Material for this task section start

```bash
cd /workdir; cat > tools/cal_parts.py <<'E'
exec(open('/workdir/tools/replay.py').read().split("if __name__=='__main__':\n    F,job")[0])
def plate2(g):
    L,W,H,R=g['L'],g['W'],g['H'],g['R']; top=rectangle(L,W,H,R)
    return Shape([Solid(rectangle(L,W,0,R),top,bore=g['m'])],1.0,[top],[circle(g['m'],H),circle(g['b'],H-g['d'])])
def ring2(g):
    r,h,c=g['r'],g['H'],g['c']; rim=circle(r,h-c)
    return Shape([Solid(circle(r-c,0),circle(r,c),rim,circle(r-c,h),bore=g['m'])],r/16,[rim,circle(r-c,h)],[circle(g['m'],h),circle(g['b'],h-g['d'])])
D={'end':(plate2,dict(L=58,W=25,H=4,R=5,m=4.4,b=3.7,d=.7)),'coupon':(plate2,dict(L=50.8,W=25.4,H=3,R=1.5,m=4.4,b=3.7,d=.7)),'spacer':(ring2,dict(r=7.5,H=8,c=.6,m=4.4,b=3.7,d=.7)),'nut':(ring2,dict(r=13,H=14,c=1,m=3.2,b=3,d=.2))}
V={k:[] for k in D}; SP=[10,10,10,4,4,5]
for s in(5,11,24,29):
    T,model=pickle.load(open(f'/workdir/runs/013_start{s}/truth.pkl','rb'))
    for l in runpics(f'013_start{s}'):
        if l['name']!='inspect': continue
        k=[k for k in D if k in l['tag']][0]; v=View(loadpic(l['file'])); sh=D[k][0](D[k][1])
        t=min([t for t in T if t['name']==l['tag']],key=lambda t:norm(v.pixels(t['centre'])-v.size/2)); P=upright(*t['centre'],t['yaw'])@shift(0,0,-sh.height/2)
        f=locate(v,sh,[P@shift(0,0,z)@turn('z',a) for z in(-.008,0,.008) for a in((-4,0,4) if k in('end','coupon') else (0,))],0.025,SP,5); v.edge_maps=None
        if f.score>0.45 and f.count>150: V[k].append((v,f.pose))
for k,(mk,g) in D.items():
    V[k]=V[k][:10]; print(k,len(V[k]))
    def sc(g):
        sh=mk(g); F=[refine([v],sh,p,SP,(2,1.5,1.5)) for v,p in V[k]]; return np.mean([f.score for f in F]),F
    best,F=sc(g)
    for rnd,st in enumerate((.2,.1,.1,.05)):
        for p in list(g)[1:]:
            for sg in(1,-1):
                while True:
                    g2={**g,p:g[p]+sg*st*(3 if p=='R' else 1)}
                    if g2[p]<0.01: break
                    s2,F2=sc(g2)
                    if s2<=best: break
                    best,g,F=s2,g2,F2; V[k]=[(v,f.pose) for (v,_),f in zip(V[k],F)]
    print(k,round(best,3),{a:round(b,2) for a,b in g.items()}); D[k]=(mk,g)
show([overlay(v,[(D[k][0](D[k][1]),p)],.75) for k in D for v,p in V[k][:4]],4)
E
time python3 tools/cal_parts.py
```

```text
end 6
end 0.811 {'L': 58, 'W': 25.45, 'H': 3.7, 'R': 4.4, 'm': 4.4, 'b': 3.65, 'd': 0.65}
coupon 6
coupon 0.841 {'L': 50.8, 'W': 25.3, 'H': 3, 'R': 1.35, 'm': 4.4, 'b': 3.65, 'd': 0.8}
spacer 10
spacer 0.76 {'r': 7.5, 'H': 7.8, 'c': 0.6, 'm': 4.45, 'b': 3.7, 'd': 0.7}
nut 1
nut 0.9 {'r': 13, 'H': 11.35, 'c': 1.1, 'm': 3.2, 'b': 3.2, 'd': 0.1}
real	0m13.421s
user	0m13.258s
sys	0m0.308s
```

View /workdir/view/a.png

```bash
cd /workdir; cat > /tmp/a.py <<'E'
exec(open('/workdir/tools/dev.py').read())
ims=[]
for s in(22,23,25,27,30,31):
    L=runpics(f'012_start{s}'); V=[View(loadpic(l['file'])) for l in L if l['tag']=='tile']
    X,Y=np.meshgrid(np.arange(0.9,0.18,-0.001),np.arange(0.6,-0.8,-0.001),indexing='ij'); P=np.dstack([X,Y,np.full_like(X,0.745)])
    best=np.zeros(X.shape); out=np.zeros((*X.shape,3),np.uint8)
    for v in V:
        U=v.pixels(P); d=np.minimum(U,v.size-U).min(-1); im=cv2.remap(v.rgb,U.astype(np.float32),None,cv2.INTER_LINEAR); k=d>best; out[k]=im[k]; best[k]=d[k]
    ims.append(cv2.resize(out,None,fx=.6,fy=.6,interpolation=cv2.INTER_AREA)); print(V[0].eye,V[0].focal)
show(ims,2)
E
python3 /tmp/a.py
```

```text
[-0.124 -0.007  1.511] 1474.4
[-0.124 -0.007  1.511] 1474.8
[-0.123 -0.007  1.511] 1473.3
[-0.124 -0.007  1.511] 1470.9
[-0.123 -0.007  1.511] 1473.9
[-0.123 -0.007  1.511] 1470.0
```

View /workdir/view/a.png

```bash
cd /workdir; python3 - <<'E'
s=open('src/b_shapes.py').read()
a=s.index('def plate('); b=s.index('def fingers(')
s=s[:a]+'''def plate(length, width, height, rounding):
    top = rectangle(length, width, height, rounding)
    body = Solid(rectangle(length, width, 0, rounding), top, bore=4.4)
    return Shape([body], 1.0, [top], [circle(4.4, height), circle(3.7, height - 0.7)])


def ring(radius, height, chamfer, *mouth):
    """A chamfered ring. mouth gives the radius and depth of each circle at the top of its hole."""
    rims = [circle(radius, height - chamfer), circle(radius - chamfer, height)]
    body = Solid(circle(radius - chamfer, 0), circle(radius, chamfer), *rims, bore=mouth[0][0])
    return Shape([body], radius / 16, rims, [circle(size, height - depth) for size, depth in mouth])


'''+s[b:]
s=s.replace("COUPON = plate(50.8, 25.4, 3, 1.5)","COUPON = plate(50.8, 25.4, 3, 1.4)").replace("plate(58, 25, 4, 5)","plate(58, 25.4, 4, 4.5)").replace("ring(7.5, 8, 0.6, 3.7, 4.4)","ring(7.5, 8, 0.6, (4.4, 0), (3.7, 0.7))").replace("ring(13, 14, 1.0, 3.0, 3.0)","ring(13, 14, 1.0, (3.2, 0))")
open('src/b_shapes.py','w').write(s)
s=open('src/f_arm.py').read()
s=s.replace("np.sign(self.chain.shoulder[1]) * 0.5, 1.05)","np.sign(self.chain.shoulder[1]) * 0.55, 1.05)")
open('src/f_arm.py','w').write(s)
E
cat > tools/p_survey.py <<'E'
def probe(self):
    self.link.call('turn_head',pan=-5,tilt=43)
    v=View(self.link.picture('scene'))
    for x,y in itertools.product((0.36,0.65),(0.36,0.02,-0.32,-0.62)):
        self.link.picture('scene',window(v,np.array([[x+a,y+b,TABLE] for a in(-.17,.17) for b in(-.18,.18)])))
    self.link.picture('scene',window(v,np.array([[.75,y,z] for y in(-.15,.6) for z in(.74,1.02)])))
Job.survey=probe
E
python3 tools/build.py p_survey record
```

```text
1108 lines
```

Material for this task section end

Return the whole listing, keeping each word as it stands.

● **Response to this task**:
```bash
cd /workdir; cat > tools/cal_parts.py <<'E'
exec(open('/workdir/tools/replay.py').read().split("if __name__=='__main__':\n    F,job")[0])
def plate2(g):
    L,W,H,R=g['L'],g['W'],g['H'],g['R']; top=rectangle(L,W,H,R)
    return Shape([Solid(rectangle(L,W,0,R),top,bore=g['m'])],1.0,[top],[circle(g['m'],H),circle(g['b'],H-g['d'])])
def ring2(g):
    r,h,c=g['r'],g['H'],g['c']; rim=circle(r,h-c)
    return Shape([Solid(circle(r-c,0),circle(r,c),rim,circle(r-c,h),bore=g['m'])],r/16,[rim,circle(r-c,h)],[circle(g['m'],h),circle(g['b'],h-g['d'])])
D={'end':(plate2,dict(L=58,W=25,H=4,R=5,m=4.4,b=3.7,d=.7)),'coupon':(plate2,dict(L=50.8,W=25.4,H=3,R=1.5,m=4.4,b=3.7,d=.7)),'spacer':(ring2,dict(r=7.5,H=8,c=.6,m=4.4,b=3.7,d=.7)),'nut':(ring2,dict(r=13,H=14,c=1,m=3.2,b=3,d=.2))}
V={k:[] for k in D}; SP=[10,10,10,4,4,5]
for s in(5,11,24,29):
    T,model=pickle.load(open(f'/workdir/runs/013_start{s}/truth.pkl','rb'))
    for l in runpics(f'013_start{s}'):
        if l['name']!='inspect': continue
        k=[k for k in D if k in l['tag']][0]; v=View(loadpic(l['file'])); sh=D[k][0](D[k][1])
        t=min([t for t in T if t['name']==l['tag']],key=lambda t:norm(v.pixels(t['centre'])-v.size/2)); P=upright(*t['centre'],t['yaw'])@shift(0,0,-sh.height/2)
        f=locate(v,sh,[P@shift(0,0,z)@turn('z',a) for z in(-.008,0,.008) for a in((-4,0,4) if k in('end','coupon') else (0,))],0.025,SP,5); v.edge_maps=None
        if f.score>0.45 and f.count>150: V[k].append((v,f.pose))
for k,(mk,g) in D.items():
    V[k]=V[k][:10]; print(k,len(V[k]))
    def sc(g):
        sh=mk(g); F=[refine([v],sh,p,SP,(2,1.5,1.5)) for v,p in V[k]]; return np.mean([f.score for f in F]),F
    best,F=sc(g)
    for rnd,st in enumerate((.2,.1,.1,.05)):
        for p in list(g)[1:]:
            for sg in(1,-1):
                while True:
                    g2={**g,p:g[p]+sg*st*(3 if p=='R' else 1)}
                    if g2[p]<0.01: break
                    s2,F2=sc(g2)
                    if s2<=best: break
                    best,g,F=s2,g2,F2; V[k]=[(v,f.pose) for (v,_),f in zip(V[k],F)]
    print(k,round(best,3),{a:round(b,2) for a,b in g.items()}); D[k]=(mk,g)
show([overlay(v,[(D[k][0](D[k][1]),p)],.75) for k in D for v,p in V[k][:4]],4)
E
time python3 tools/cal_parts.py
```

```text
end 6
end 0.811 {'L': 58, 'W': 25.45, 'H': 3.7, 'R': 4.4, 'm': 4.4, 'b': 3.65, 'd': 0.65}
coupon 6
coupon 0.841 {'L': 50.8, 'W': 25.3, 'H': 3, 'R': 1.35, 'm': 4.4, 'b': 3.65, 'd': 0.8}
spacer 10
spacer 0.76 {'r': 7.5, 'H': 7.8, 'c': 0.6, 'm': 4.45, 'b': 3.7, 'd': 0.7}
nut 1
nut 0.9 {'r': 13, 'H': 11.35, 'c': 1.1, 'm': 3.2, 'b': 3.2, 'd': 0.1}
real	0m13.421s
user	0m13.258s
sys	0m0.308s
```

View /workdir/view/a.png

```bash
cd /workdir; cat > /tmp/a.py <<'E'
exec(open('/workdir/tools/dev.py').read())
ims=[]
for s in(22,23,25,27,30,31):
    L=runpics(f'012_start{s}'); V=[View(loadpic(l['file'])) for l in L if l['tag']=='tile']
    X,Y=np.meshgrid(np.arange(0.9,0.18,-0.001),np.arange(0.6,-0.8,-0.001),indexing='ij'); P=np.dstack([X,Y,np.full_like(X,0.745)])
    best=np.zeros(X.shape); out=np.zeros((*X.shape,3),np.uint8)
    for v in V:
        U=v.pixels(P); d=np.minimum(U,v.size-U).min(-1); im=cv2.remap(v.rgb,U.astype(np.float32),None,cv2.INTER_LINEAR); k=d>best; out[k]=im[k]; best[k]=d[k]
    ims.append(cv2.resize(out,None,fx=.6,fy=.6,interpolation=cv2.INTER_AREA)); print(V[0].eye,V[0].focal)
show(ims,2)
E
python3 /tmp/a.py
```

```text
[-0.124 -0.007  1.511] 1474.4
[-0.124 -0.007  1.511] 1474.8
[-0.123 -0.007  1.511] 1473.3
[-0.124 -0.007  1.511] 1470.9
[-0.123 -0.007  1.511] 1473.9
[-0.123 -0.007  1.511] 1470.0
```

View /workdir/view/a.png

```bash
cd /workdir; python3 - <<'E'
s=open('src/b_shapes.py').read()
a=s.index('def plate('); b=s.index('def fingers(')
s=s[:a]+'''def plate(length, width, height, rounding):
    top = rectangle(length, width, height, rounding)
    body = Solid(rectangle(length, width, 0, rounding), top, bore=4.4)
    return Shape([body], 1.0, [top], [circle(4.4, height), circle(3.7, height - 0.7)])


def ring(radius, height, chamfer, *mouth):
    """A chamfered ring. mouth gives the radius and depth of each circle at the top of its hole."""
    rims = [circle(radius, height - chamfer), circle(radius - chamfer, height)]
    body = Solid(circle(radius - chamfer, 0), circle(radius, chamfer), *rims, bore=mouth[0][0])
    return Shape([body], radius / 16, rims, [circle(size, height - depth) for size, depth in mouth])


'''+s[b:]
s=s.replace("COUPON = plate(50.8, 25.4, 3, 1.5)","COUPON = plate(50.8, 25.4, 3, 1.4)").replace("plate(58, 25, 4, 5)","plate(58, 25.4, 4, 4.5)").replace("ring(7.5, 8, 0.6, 3.7, 4.4)","ring(7.5, 8, 0.6, (4.4, 0), (3.7, 0.7))").replace("ring(13, 14, 1.0, 3.0, 3.0)","ring(13, 14, 1.0, (3.2, 0))")
open('src/b_shapes.py','w').write(s)
s=open('src/f_arm.py').read()
s=s.replace("np.sign(self.chain.shoulder[1]) * 0.5, 1.05)","np.sign(self.chain.shoulder[1]) * 0.55, 1.05)")
open('src/f_arm.py','w').write(s)
E
cat > tools/p_survey.py <<'E'
def probe(self):
    self.link.call('turn_head',pan=-5,tilt=43)
    v=View(self.link.picture('scene'))
    for x,y in itertools.product((0.36,0.65),(0.36,0.02,-0.32,-0.62)):
        self.link.picture('scene',window(v,np.array([[x+a,y+b,TABLE] for a in(-.17,.17) for b in(-.18,.18)])))
    self.link.picture('scene',window(v,np.array([[.75,y,z] for y in(-.15,.6) for z in(.74,1.02)])))
Job.survey=probe
E
python3 tools/build.py p_survey record
```

```text
1108 lines
```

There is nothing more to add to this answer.